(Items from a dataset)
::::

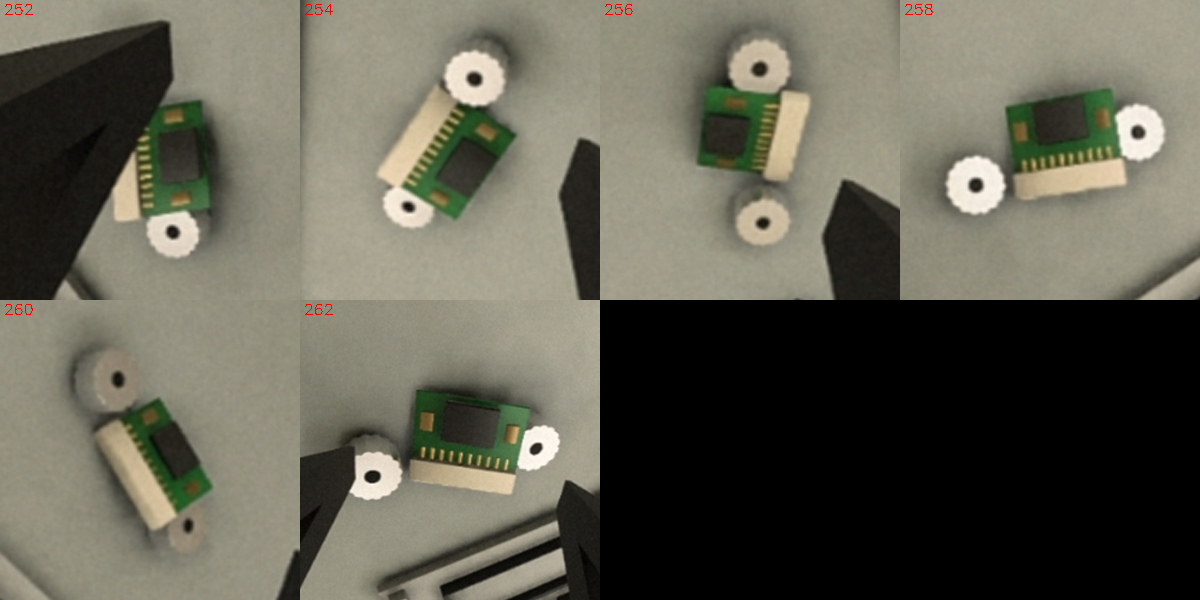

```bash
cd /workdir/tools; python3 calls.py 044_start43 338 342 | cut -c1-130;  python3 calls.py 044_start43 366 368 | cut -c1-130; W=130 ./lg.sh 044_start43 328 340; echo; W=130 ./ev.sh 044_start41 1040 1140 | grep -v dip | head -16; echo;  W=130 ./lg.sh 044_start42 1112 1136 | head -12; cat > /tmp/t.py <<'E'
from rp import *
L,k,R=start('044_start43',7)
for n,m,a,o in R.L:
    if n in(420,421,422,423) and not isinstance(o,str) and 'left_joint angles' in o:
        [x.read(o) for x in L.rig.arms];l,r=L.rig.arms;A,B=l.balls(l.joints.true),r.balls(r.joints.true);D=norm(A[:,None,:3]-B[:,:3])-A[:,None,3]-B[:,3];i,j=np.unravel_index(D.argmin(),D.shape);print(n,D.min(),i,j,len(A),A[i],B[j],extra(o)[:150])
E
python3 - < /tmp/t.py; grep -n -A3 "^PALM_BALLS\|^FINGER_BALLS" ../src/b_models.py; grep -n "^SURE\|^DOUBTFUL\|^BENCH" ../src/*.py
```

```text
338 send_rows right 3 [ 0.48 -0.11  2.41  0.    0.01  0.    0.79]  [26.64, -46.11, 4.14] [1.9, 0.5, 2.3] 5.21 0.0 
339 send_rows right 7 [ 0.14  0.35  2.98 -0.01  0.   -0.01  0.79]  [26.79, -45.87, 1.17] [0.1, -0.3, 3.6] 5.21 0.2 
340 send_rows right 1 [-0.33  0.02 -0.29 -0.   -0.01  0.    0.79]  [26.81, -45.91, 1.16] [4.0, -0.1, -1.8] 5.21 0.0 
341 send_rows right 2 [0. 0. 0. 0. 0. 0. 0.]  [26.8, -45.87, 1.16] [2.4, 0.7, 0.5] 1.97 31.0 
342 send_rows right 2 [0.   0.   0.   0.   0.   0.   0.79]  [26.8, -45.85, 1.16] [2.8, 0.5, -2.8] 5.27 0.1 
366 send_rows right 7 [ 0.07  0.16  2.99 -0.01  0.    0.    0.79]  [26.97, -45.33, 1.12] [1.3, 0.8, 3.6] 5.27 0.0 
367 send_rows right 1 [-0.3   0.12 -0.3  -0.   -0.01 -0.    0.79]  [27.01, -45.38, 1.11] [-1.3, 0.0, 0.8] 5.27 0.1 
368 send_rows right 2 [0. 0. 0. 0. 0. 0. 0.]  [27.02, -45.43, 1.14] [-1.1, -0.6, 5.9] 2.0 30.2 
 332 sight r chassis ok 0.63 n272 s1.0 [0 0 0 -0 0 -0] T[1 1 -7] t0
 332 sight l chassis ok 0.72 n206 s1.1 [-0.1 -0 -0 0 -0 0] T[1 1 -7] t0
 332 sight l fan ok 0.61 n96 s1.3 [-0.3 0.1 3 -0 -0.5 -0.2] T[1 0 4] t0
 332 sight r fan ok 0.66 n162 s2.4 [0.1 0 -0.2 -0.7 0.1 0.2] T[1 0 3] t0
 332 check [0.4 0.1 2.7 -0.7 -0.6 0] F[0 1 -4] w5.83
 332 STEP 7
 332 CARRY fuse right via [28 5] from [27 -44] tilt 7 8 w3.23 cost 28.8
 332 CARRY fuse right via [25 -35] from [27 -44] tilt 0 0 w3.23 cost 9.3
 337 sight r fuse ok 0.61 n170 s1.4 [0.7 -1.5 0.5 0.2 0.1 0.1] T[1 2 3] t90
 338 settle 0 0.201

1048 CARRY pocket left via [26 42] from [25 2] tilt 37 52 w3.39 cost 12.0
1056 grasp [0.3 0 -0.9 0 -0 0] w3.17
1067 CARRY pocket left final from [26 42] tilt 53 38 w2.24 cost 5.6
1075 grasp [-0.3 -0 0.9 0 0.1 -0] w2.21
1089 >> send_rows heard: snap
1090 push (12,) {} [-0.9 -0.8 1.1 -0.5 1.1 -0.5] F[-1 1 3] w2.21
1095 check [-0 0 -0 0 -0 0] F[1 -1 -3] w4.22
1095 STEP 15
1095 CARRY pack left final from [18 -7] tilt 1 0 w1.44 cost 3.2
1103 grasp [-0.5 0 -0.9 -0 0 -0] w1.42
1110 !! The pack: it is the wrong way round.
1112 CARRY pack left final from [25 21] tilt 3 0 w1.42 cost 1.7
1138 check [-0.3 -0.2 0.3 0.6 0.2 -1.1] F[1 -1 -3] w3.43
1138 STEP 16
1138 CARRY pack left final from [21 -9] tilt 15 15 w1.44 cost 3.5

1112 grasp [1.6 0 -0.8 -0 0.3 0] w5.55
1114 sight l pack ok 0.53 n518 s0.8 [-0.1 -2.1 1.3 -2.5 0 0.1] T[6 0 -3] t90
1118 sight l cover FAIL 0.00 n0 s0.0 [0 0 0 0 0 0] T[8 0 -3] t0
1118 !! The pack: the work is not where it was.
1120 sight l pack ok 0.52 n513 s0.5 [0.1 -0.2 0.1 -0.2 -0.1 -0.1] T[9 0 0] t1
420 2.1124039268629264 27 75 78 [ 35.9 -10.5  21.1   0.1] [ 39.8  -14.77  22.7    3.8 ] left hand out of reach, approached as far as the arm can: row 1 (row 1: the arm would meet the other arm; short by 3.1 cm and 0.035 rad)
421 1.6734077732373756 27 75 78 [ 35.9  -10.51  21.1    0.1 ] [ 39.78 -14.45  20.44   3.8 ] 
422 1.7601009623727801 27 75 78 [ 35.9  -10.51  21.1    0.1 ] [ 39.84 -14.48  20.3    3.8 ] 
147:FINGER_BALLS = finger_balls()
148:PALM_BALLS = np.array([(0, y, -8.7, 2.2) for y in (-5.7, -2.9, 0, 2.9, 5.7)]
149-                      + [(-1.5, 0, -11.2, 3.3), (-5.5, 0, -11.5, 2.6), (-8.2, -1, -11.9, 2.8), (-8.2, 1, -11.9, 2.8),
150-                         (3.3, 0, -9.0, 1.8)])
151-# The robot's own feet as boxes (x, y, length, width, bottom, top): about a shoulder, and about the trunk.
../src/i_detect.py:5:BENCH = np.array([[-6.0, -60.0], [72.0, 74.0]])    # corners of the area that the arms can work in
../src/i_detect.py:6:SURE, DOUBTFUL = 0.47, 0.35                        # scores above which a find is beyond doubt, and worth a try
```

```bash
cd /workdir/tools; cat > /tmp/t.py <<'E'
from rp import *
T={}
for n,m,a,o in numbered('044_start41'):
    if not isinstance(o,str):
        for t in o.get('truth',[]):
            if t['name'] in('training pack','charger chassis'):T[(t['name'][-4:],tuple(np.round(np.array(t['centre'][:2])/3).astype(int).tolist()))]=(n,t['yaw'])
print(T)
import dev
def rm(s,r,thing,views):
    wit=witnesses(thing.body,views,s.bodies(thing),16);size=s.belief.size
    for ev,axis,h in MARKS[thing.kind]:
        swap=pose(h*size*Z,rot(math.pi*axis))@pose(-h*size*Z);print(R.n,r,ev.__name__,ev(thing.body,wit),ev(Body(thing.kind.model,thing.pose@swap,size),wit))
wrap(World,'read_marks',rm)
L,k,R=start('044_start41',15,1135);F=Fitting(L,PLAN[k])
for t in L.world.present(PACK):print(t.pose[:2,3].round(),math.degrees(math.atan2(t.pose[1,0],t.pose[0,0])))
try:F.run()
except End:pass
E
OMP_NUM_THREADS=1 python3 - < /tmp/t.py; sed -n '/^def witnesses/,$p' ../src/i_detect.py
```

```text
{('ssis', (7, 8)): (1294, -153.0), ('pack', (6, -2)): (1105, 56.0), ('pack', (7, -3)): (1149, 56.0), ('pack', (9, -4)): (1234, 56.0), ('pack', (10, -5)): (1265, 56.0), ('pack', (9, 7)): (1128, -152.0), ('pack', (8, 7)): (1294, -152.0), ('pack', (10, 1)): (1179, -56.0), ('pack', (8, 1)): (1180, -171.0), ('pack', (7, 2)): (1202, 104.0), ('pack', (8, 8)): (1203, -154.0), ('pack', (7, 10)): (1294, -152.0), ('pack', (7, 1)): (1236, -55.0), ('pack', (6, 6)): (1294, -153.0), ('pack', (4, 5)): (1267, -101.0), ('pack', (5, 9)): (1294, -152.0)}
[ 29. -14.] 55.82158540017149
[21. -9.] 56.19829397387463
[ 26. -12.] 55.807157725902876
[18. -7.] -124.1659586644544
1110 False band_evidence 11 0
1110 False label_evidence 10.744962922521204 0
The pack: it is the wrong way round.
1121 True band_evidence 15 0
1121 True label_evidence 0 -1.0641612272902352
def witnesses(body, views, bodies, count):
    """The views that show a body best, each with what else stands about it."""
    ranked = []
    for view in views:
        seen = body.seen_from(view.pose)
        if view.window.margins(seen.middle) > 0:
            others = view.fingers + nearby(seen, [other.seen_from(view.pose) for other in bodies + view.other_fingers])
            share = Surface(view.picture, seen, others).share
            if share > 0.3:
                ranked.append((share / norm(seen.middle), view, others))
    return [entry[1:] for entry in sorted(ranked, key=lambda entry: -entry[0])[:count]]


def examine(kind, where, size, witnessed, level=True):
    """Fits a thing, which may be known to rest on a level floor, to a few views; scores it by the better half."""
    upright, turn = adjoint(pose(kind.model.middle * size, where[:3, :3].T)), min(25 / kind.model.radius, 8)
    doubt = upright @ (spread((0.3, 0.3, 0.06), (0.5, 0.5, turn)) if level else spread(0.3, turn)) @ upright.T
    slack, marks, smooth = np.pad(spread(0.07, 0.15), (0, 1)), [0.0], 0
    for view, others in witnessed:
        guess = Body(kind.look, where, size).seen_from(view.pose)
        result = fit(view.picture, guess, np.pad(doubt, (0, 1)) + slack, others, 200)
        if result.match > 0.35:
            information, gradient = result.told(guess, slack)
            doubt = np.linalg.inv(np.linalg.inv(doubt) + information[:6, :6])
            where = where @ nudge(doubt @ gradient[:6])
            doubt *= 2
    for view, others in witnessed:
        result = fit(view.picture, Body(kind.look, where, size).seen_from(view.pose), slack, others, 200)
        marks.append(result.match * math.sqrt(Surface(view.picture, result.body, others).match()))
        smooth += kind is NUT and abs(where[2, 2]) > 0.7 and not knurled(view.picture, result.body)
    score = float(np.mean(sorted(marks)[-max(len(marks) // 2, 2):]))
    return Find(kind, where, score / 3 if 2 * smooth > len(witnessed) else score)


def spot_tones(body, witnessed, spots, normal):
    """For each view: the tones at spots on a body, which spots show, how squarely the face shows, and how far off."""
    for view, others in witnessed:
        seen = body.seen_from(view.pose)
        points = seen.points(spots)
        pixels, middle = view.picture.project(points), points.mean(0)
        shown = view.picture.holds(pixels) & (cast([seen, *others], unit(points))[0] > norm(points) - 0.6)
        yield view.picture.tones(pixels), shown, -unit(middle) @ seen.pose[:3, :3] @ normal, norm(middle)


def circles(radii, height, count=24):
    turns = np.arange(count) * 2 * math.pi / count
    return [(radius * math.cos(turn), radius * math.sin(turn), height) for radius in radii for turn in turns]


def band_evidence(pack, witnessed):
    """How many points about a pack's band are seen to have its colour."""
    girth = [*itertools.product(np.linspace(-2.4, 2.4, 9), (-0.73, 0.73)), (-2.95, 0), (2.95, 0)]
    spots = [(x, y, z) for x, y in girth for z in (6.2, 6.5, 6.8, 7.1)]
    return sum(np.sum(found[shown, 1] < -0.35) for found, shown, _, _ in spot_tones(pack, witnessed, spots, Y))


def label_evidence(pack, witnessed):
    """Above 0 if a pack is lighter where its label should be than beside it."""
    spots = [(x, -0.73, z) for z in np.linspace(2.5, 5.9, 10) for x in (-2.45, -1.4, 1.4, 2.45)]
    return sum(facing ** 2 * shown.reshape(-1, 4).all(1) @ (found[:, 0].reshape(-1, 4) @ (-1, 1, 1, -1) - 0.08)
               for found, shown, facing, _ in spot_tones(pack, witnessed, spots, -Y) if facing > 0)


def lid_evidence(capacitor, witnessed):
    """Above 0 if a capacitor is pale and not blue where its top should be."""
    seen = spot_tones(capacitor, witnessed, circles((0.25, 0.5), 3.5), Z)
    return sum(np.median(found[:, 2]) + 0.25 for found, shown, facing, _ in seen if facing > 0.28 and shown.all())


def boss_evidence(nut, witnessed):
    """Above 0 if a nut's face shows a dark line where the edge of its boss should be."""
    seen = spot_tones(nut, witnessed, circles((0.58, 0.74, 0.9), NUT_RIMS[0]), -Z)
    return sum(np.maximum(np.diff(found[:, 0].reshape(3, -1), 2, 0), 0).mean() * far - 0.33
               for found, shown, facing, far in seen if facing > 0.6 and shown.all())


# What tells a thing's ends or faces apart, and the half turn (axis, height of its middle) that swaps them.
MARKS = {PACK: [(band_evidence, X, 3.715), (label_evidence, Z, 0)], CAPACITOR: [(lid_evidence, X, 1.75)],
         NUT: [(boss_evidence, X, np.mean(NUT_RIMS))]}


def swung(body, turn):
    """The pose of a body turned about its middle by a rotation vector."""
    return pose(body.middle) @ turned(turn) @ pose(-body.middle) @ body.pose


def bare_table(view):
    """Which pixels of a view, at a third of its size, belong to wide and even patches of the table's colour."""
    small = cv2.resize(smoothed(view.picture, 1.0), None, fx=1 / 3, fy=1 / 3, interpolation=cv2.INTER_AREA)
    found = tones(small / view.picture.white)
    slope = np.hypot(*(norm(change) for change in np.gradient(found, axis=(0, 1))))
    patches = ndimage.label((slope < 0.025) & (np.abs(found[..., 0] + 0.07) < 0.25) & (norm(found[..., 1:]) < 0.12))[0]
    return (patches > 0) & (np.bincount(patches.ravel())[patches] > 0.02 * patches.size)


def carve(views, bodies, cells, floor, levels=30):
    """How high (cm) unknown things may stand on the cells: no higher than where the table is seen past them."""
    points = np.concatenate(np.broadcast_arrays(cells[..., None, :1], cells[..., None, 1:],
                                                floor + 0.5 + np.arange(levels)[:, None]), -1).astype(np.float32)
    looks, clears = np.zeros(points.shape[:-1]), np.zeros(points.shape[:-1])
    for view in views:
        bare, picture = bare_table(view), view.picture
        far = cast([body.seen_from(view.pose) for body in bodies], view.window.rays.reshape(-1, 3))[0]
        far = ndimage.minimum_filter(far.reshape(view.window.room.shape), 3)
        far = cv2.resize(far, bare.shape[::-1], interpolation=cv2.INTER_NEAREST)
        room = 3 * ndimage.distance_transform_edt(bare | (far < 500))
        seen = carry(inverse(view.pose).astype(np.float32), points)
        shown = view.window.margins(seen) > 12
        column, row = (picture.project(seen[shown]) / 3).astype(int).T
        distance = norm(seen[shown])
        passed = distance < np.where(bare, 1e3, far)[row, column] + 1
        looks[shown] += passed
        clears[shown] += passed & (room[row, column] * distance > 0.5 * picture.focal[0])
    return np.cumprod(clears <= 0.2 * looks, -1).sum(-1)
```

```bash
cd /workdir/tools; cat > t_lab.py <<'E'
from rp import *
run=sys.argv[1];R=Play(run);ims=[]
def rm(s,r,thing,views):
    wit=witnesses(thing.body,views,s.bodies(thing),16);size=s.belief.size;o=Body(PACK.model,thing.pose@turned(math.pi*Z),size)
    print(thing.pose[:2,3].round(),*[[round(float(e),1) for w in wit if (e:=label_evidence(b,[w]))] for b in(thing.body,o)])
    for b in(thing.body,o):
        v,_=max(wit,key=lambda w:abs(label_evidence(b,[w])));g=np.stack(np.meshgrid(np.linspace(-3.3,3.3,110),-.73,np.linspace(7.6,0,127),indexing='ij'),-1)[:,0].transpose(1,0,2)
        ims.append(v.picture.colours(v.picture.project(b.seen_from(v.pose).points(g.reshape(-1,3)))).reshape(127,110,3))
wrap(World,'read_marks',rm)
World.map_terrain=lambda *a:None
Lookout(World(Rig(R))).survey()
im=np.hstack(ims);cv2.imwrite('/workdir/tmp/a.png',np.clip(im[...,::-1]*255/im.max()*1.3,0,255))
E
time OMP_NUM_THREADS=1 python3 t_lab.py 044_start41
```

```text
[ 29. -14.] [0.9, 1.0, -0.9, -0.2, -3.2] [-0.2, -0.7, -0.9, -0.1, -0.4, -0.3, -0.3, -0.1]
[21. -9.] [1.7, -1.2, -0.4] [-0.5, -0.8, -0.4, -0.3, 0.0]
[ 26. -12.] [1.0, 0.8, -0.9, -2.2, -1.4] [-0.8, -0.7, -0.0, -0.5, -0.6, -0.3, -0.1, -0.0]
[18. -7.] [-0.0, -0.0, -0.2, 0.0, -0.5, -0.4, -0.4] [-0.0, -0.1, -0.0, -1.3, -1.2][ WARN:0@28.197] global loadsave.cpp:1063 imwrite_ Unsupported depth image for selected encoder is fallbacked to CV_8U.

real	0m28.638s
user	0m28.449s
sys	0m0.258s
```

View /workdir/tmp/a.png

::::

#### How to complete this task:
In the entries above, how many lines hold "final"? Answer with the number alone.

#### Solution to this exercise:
4